Autor: Filipe Manuel Neto
**Um filme com qualidades e realismo, e que merece ser revisitado.**
Jesus Cristo é a figura a que o cinema deu maior atenção ao longo da história. Podemos ou não ser crentes, mas Jesus é seguramente a pessoa com maior impacto na história da humanidade. Não há ninguém que não a conheça ou não saiba citar alguma coisa que terá sido dita por Ele, ou que não conheça o seu rosto (ou melhor, a forma como nós, europeus, começamos a retractá-lo, ignorando qualquer semelhança com o verdadeiro Jesus). Este filme surgiu na sequência do famoso “Passion of the Christ”, é uma sequela não-canónica, digamos assim. Sem surpresas, foca-se nos eventos que rodearam a ressurreição, e segue o tribuno romano a quem Pilatos encarregou de investigar esses relatos e, eventualmente, recuperar o cadáver desaparecido.
Obviamente, este filme não é dirigido a públicos ateus ou não-cristãos, pois assume como segura a ressurreição, a qual confirma a divindade de Jesus e dá cumprimento a todas as profecias em redor do messias aguardado pelo povo judeu. Todavia, apesar de um aroma subtil a proselitismo religioso implícito, não considero que seja um filme doloroso para o mais moderado dos ateus. A narrativa segue “a pari passu” os Actos dos Apóstolos, onde se faz o relato destes momentos entre a crucificação e a ascensão de Jesus ressuscitado ao Céu, em corpo e espírito. Sendo um bom conhecedor do texto e um católico devoto, estou razoavelmente satisfeito com a adaptação, que conta tudo da perspectiva dos romanos, e não dos cristãos.
Para um filme bíblico, é surpreendentemente discreto. Desde há alguns anos que os filmes de temática bíblica parecem ter abandonado qualquer pretensão épica, portanto não temos grandes efeitos e uma produção milionária. O director Kevin Reynolds procurou obter o maior realismo, e um retracto que parecesse autêntico e historicamente preciso. Louvo-lhe esse esforço e reconheço que, nesse campo, o filme tem méritos. Mesmo a figura de Jesus surge-nos despida de qualquer santidade óbvia durante a maior parte do tempo, e é a atitude dos seus seguidores que mais denuncia o seu impacto e estatuto. Os cenários e os figurinos são muito bons, não parecem baratos nem exagerados, e o recurso a filmagens em locais autênticos, em Espanha e Malta, aumenta a autenticidade. Nos pontos onde uma maior quantidade de dúvidas se levanta (por exemplo, a maneira exacta como crucificam Jesus), o filme procura seguir um retracto que seja realista e respeite o cânone oficial.

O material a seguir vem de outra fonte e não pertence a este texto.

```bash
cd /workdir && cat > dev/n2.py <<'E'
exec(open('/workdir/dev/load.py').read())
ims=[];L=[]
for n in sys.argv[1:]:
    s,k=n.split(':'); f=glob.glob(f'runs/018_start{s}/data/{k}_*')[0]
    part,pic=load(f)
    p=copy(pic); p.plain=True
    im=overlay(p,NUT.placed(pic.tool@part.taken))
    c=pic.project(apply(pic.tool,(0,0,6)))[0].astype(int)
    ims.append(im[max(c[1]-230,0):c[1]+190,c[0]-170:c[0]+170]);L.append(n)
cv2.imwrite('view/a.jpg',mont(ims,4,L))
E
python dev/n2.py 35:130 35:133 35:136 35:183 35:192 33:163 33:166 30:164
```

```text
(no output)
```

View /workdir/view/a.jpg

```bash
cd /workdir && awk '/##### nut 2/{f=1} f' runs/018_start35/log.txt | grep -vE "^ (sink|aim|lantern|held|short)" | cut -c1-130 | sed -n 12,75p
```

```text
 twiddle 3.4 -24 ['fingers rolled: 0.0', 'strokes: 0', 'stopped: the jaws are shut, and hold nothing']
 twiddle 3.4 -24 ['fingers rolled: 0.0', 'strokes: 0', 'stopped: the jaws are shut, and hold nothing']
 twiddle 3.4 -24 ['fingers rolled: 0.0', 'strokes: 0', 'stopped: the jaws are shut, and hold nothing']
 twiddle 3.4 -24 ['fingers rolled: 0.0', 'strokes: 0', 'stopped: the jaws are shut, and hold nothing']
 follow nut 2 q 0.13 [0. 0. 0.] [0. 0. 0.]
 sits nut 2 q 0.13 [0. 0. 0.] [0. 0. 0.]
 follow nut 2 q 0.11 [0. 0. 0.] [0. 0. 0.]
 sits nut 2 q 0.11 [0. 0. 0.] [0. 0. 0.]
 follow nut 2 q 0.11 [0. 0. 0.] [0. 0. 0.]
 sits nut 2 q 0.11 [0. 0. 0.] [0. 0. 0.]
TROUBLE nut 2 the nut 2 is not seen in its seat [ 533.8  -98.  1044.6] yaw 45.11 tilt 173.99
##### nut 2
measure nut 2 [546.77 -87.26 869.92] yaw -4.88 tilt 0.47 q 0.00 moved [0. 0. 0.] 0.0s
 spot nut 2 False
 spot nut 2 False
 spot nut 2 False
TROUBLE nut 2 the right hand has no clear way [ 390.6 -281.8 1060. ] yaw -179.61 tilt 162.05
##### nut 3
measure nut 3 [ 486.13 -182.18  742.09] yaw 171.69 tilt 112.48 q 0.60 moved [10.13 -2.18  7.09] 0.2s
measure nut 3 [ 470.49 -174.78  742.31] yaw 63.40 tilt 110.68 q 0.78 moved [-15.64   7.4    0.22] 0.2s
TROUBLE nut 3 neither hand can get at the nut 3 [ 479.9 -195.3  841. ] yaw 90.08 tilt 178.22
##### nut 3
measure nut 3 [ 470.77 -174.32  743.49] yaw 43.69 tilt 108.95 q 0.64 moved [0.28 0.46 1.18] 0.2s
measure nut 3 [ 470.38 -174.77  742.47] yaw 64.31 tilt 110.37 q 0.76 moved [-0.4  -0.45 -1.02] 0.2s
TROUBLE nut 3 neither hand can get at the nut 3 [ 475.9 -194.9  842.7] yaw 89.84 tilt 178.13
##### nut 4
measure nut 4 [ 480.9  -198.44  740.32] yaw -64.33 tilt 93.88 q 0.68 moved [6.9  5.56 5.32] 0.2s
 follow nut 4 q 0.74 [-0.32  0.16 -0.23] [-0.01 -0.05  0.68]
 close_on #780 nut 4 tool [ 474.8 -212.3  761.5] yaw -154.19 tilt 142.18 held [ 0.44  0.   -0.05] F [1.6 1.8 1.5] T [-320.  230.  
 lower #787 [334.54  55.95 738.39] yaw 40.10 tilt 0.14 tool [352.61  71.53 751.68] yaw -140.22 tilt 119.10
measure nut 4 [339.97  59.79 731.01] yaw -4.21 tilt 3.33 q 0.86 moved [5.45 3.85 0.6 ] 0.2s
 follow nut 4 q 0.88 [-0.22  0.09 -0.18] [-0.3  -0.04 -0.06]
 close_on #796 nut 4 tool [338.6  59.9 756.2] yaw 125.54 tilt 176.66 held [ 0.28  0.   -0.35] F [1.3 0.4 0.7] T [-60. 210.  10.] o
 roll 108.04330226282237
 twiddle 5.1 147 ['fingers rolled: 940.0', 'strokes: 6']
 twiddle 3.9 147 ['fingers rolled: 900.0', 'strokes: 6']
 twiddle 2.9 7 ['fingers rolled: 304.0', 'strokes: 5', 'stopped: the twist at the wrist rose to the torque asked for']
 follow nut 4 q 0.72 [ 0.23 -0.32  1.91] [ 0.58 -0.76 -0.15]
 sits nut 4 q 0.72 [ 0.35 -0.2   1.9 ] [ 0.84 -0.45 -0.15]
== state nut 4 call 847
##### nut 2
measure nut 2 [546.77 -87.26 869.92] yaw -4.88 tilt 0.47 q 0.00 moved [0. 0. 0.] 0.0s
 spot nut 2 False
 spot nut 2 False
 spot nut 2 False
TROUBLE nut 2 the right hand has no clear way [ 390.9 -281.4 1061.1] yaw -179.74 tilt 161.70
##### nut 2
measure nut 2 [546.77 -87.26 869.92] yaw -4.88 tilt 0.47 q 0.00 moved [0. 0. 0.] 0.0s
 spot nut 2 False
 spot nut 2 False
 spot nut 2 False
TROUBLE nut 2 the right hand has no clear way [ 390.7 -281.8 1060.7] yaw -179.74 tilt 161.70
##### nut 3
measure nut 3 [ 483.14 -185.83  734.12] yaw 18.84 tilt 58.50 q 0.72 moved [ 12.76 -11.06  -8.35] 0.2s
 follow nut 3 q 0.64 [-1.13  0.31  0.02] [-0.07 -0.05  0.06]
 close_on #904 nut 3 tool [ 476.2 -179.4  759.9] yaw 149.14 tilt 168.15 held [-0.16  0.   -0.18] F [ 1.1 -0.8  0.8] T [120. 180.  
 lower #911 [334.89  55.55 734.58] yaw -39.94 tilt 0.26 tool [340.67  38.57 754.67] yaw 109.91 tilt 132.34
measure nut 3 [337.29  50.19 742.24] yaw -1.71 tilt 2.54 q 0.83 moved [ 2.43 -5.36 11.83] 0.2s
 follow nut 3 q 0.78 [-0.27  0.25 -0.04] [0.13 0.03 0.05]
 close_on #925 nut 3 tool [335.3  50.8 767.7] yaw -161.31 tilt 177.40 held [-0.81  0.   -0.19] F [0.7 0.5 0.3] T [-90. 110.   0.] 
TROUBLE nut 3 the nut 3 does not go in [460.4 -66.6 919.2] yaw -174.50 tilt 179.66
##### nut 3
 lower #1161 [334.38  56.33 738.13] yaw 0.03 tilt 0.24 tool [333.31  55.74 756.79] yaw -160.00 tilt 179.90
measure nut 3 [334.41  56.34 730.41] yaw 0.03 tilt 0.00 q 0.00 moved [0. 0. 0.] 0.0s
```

Joseph Fiennes fez um trabalho muito satisfatório como tribuno romano. O actor tem uma dose de charme que acentua o protagonismo e nos leva a segui-lo na sua busca. Ao seu lado, Tom Felton dá-nos um apoio bem-vindo e Peter Firth não nos decepciona no papel do infame governador Pilatos, procurando tornar a personagem num burocrata entediado, que procura cumprir a sua missão num canto particularmente espinhoso do Império. Cliff Curtis é um Jesus pacífico, sereno, carismático e magnético, mas particularmente humano e tangível. Antonio Gil, Maria Botto e Stewart Scudamore dão um contributo positivo no papel de algumas das figuras fundacionais do Cristianismo.
Surpreendentemente, o filme não vingou a longo prazo: foi um sucesso moderado tanto na bilheteira quanto na versão física, e recebeu críticas razoavelmente positivas…, mas sendo um filme de 2016, é surpreendente que não tenha tido qualquer visibilidade na Europa e hoje seja, virtualmente, desconhecido da generalidade do público europeu. Acho que, sem ser memorável, ainda tem qualidades que justificam a repescagem hoje em dia.